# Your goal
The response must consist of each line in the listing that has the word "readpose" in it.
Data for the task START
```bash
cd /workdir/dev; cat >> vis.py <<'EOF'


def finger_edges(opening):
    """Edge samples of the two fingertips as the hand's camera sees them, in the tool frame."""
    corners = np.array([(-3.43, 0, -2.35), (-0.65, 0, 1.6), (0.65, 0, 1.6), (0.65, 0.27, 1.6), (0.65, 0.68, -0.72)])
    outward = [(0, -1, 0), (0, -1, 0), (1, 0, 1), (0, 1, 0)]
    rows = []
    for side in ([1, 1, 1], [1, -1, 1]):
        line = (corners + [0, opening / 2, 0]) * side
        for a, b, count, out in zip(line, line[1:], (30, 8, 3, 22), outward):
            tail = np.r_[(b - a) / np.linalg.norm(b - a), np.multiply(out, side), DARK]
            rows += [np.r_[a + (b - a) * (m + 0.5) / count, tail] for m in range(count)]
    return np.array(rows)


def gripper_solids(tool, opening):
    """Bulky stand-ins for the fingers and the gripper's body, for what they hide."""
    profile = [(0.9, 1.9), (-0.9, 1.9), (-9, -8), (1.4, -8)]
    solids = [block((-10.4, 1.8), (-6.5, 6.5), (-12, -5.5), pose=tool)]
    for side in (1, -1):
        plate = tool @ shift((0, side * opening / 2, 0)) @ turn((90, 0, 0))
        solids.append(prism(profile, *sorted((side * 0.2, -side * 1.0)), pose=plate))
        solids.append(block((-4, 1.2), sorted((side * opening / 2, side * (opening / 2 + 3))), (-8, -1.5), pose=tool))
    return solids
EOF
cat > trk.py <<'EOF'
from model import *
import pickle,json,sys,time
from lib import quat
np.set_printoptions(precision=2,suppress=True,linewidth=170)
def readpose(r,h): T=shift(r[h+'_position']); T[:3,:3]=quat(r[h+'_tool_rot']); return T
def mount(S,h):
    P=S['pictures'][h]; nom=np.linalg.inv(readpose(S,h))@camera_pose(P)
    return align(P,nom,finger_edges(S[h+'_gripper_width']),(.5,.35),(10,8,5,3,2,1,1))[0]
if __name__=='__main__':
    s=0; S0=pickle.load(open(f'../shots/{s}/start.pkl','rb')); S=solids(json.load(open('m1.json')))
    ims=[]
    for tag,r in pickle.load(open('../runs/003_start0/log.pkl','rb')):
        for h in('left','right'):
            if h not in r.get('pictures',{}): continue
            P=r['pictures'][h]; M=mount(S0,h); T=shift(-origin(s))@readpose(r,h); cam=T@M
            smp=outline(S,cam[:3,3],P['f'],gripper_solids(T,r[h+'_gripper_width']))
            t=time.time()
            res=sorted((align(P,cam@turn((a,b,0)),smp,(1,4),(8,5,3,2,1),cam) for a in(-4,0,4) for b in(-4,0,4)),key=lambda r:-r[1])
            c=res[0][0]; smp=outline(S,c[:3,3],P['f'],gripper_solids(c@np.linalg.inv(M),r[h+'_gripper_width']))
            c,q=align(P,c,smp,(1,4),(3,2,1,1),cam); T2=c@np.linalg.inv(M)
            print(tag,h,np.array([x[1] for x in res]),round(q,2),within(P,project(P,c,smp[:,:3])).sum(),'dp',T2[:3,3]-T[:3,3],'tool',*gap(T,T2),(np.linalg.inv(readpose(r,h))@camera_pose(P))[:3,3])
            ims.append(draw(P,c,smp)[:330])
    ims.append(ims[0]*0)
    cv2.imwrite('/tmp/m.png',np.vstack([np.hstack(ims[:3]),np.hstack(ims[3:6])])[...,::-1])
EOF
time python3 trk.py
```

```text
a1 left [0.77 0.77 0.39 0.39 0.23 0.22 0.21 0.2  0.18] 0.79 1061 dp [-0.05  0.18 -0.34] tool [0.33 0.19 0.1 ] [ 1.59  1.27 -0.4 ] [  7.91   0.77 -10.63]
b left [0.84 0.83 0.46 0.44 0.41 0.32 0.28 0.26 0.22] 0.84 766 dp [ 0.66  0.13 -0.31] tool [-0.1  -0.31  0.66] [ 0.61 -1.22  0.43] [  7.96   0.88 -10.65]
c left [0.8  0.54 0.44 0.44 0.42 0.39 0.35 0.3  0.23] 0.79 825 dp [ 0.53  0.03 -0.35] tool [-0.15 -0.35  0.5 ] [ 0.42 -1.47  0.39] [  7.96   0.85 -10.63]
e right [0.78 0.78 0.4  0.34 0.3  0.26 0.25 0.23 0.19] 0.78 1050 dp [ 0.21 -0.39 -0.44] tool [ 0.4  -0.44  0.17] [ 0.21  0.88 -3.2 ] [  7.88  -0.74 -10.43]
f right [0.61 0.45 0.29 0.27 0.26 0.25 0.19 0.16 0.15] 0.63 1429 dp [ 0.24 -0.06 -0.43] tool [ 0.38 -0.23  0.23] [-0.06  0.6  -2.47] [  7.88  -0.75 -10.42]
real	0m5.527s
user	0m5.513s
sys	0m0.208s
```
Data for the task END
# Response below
def readpose(r,h): T=shift(r[h+'_position']); T[:3,:3]=quat(r[h+'_tool_rot']); return T
    P=S['pictures'][h]; nom=np.linalg.inv(readpose(S,h))@camera_pose(P)
            P=r['pictures'][h]; M=mount(S0,h); T=shift(-origin(s))@readpose(r,h); cam=T@M
            print(tag,h,np.array([x[1] for x in res]),round(q,2),within(P,project(P,c,smp[:,:3])).sum(),'dp',T2[:3,3]-T[:3,3],'tool',*gap(T,T2),(np.linalg.inv(readpose(r,h))@camera_pose(P))[:3,3])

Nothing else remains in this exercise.